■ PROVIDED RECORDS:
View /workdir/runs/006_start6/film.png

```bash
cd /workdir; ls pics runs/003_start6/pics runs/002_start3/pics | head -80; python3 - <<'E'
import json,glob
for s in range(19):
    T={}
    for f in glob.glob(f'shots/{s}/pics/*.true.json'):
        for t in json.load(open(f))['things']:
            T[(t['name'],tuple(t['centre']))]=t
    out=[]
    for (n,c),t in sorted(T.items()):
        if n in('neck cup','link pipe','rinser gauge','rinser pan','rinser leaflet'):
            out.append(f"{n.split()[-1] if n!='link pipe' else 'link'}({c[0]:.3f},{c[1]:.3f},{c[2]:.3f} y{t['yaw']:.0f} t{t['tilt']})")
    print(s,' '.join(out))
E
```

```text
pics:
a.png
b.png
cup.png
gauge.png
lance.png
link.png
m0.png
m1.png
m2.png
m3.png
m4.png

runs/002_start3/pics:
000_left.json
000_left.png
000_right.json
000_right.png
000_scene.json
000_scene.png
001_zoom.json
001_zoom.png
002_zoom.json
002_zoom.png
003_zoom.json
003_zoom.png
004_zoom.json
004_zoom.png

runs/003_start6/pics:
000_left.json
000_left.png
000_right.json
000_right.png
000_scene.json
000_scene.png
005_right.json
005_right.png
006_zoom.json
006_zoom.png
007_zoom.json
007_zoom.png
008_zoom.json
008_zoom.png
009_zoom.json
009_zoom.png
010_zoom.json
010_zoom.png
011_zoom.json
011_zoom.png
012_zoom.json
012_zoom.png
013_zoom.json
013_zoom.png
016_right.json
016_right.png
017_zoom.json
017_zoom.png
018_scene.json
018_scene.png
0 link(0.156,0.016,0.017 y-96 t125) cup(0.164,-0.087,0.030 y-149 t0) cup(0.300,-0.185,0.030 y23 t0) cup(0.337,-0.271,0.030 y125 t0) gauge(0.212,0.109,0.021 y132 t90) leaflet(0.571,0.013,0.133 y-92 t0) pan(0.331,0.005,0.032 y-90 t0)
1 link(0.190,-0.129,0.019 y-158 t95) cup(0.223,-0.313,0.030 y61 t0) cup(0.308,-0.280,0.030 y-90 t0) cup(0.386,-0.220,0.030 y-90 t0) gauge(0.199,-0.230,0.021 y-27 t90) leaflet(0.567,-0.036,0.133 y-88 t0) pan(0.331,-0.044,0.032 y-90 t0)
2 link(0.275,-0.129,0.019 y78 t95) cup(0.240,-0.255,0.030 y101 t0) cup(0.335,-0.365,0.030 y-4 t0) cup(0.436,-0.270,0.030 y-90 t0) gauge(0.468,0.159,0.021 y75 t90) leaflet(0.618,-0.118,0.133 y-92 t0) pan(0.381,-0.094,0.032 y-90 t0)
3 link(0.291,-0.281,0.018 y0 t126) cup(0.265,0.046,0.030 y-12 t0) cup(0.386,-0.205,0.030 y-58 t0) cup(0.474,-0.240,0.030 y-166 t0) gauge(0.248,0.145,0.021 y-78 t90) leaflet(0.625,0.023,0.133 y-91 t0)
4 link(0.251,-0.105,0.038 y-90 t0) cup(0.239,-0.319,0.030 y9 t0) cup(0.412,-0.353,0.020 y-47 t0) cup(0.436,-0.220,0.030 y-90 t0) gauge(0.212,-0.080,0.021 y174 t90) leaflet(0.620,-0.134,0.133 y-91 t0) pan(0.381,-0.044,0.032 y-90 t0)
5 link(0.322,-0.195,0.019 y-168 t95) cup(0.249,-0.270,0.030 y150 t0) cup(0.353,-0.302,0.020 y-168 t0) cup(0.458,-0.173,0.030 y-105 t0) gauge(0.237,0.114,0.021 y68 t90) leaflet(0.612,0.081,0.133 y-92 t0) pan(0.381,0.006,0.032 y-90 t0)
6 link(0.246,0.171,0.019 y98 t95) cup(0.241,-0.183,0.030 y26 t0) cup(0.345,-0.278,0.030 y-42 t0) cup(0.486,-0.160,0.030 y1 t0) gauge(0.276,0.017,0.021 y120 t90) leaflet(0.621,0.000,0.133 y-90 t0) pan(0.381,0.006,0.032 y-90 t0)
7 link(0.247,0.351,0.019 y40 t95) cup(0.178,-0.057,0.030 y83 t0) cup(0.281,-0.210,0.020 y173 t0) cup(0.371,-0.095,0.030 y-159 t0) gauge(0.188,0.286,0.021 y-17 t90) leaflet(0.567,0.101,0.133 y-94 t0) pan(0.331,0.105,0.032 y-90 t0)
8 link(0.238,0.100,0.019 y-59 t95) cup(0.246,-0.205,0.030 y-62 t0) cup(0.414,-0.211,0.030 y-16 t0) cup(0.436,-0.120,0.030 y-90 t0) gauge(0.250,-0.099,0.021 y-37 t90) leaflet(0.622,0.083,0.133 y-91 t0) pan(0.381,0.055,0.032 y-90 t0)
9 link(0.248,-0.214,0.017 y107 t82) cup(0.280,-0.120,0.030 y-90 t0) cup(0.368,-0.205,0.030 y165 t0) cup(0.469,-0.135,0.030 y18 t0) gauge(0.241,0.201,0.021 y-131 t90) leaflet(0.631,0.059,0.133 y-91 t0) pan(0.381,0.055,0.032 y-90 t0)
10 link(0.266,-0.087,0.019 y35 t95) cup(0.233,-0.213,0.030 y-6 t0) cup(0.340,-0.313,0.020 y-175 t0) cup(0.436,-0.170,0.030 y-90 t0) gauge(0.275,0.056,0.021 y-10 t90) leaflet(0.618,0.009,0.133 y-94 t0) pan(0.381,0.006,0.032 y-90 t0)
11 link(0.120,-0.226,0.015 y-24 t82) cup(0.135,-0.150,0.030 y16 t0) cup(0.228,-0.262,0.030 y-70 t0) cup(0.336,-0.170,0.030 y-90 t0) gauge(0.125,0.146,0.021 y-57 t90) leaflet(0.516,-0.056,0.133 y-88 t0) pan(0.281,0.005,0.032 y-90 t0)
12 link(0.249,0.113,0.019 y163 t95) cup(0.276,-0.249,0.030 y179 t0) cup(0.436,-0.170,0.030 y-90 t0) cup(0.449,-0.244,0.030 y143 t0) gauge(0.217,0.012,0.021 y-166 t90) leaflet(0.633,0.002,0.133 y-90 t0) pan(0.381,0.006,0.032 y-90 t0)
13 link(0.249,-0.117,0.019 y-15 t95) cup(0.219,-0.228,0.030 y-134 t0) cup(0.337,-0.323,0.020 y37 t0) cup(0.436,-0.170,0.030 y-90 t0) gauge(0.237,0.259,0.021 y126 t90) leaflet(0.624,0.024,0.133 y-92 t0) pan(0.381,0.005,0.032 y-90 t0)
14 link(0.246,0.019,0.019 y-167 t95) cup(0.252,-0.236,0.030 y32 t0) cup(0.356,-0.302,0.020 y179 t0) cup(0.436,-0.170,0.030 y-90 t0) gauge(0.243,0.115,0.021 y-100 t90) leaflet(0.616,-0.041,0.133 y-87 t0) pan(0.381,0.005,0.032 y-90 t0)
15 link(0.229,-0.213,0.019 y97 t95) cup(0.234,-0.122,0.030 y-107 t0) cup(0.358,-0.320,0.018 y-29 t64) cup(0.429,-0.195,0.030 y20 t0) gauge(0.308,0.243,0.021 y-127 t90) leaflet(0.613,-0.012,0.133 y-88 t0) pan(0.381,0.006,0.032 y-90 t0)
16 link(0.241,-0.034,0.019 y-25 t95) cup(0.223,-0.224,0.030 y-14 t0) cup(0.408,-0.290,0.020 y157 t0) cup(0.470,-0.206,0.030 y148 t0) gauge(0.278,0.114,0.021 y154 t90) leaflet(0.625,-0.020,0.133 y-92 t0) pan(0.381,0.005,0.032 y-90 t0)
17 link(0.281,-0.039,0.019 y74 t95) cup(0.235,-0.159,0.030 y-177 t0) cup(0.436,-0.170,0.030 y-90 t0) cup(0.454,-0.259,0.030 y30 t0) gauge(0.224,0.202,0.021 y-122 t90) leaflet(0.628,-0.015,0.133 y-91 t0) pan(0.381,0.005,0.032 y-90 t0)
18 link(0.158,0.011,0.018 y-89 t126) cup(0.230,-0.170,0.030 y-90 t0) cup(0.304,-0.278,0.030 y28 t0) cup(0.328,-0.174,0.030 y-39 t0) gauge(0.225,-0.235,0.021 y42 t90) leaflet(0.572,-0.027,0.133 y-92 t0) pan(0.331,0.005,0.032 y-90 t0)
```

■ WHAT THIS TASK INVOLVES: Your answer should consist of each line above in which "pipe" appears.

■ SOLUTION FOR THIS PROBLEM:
        if n in('neck cup','link pipe','rinser gauge','rinser pan','rinser leaflet'):
            out.append(f"{n.split()[-1] if n!='link pipe' else 'link'}({c[0]:.3f},{c[1]:.3f},{c[2]:.3f} y{t['yaw']:.0f} t{t['tilt']})")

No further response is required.